To enjoy this spectacle in all its magnificence, a night must be chosen when the atmosphere is perfectly pure and transparent—one neither illuminated by the moon, nor by the glimmer of twilight or of dawn. The heavens then resemble an immense sea, the broad expanse of which glitters with gold dust or diamonds.

In presence of such splendor, the senses, mind and imagination are alike inthralled. The impression gathered is an emotion at once profound and religious, an indefinable mixture of admiration, and of calm and tender melancholy. It seems as if these distant worlds, in shining earthward, put themselves in close communication with our thoughts.

At a first glance at the starry firmament the stars seem pretty regularly distributed; nevertheless, look at that whitish, undecided, vapory glimmer which girdles the heavens as with a belt. It is the Milky Way.[1] As we approach the borders of this star-cloud in our inspection, the stars appear more and more crowded together, and most of them so small that the eye can scarcely distinguish them. The accumulation of stars in the direction of the Milky Way is more especially visible when we examine the heavens with the aid of a powerful telescope.

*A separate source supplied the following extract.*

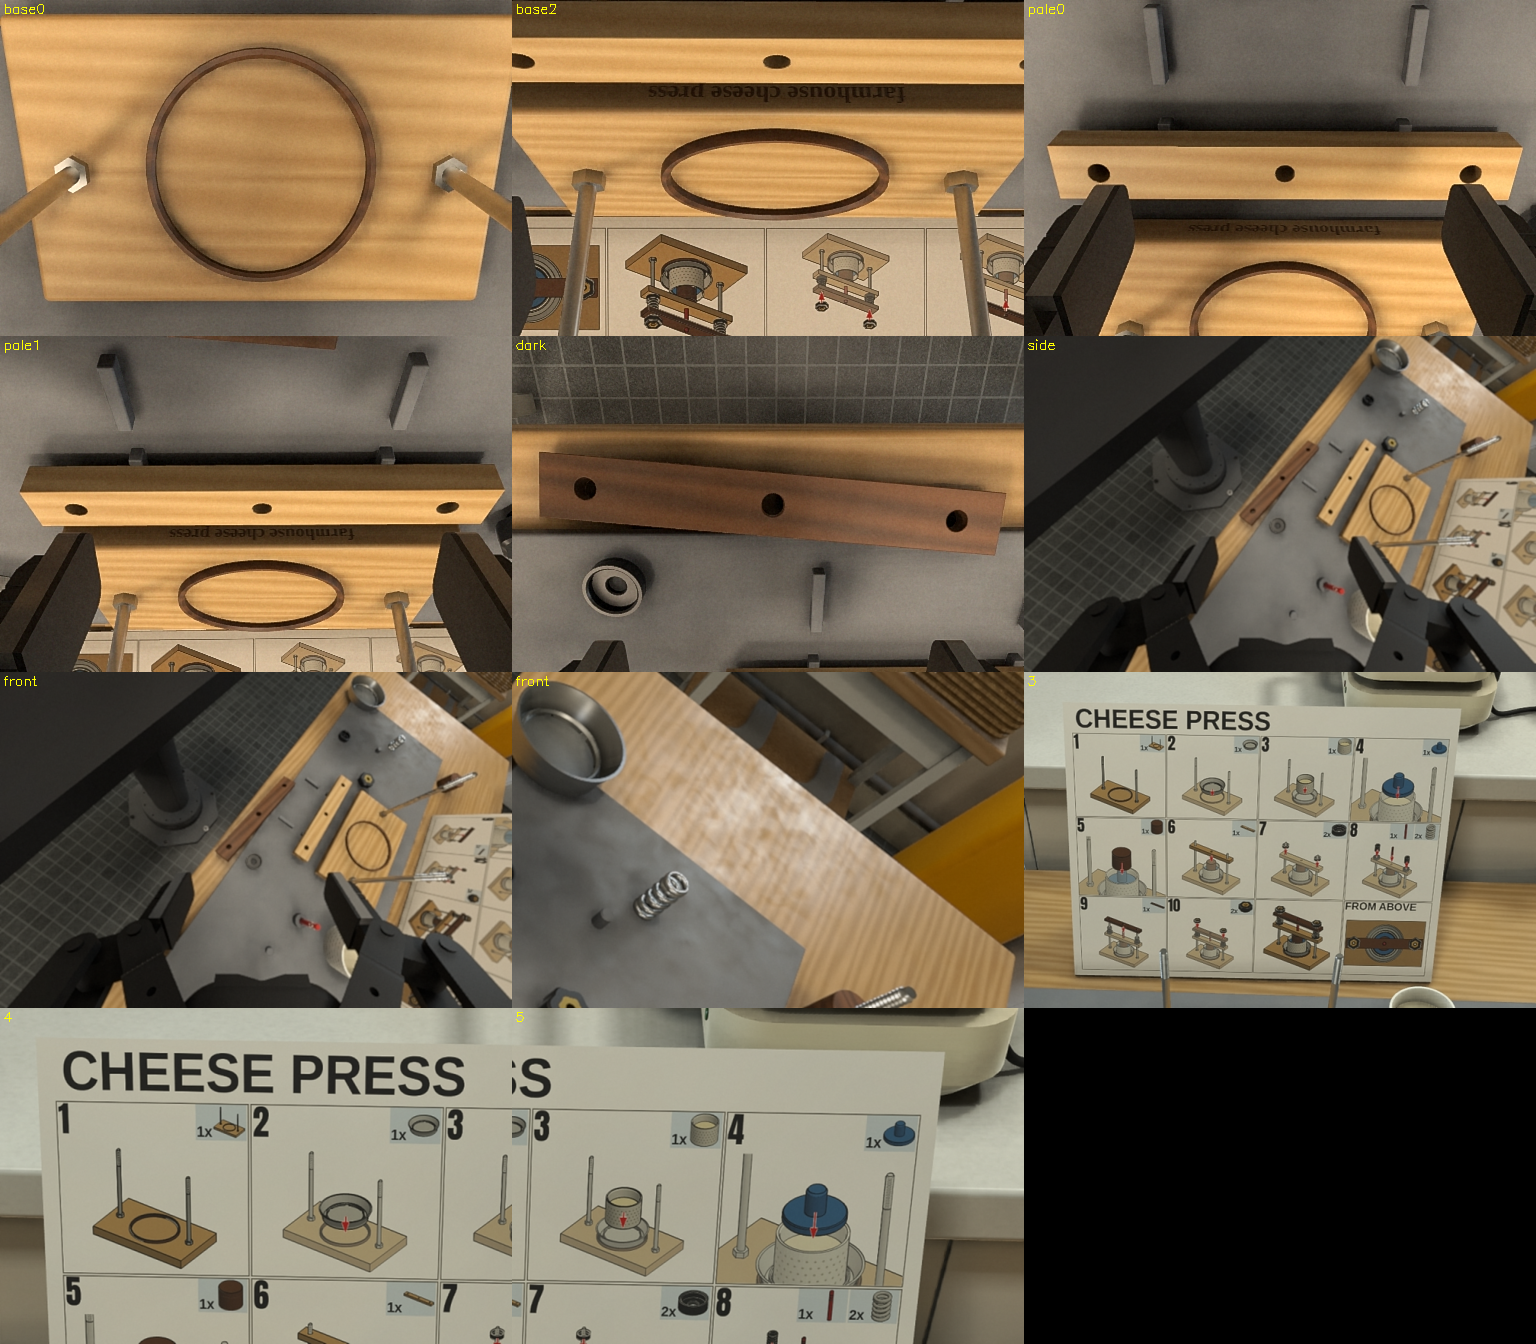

The Milky Way itself is nothing more than an immensely extended zone of stars, that is, of suns, since each star, from the most brilliant to the faintest, is a sun.

Here, then, is an immense group, a gigantic assemblage of worlds, which seems to embrace all the universe, if it be true that the greater number of the scattered stars situated out of the Milky Way nevertheless form part of it. In reality, this multitude of millions of suns is divided into numerous and distinct groups, and those into others still more restricted in number, each composed of two or three suns.

What breadth of space does each of these groups occupy? What is the measure of the space which holds them all? The most powerful imagination in vain attempts to answer these questions intelligibly; here numbers fail us.

Let us add—a fact well proved, and one which will seem strange to many—

Our sun himself is a star of the Milky Way.

In examining attentively every part of the starry vault, a keen eye perceives here and there whitish spots resembling little clouds. One would say they were so many patches detached from the Milky Way, from which, however, they are often very distinct and very distant. The telescope discovers by thousands those cloud-patches, these—to give them their astronomical name—Nebulæ.

It was formerly imagined that each of these star-clouds was nothing more than an accumulation of stars, very close together, and very numerous—so many Milky Ways lying outside our own, and for the most part so distant that the most powerful instruments were able only to distinguish a confused glimmering. One of the most important observations of modern times, however, has shown that many of these nebulæ, including the most glorious one in our northern hemisphere—that in the sword-handle of Orion—are but masses of glowing gases.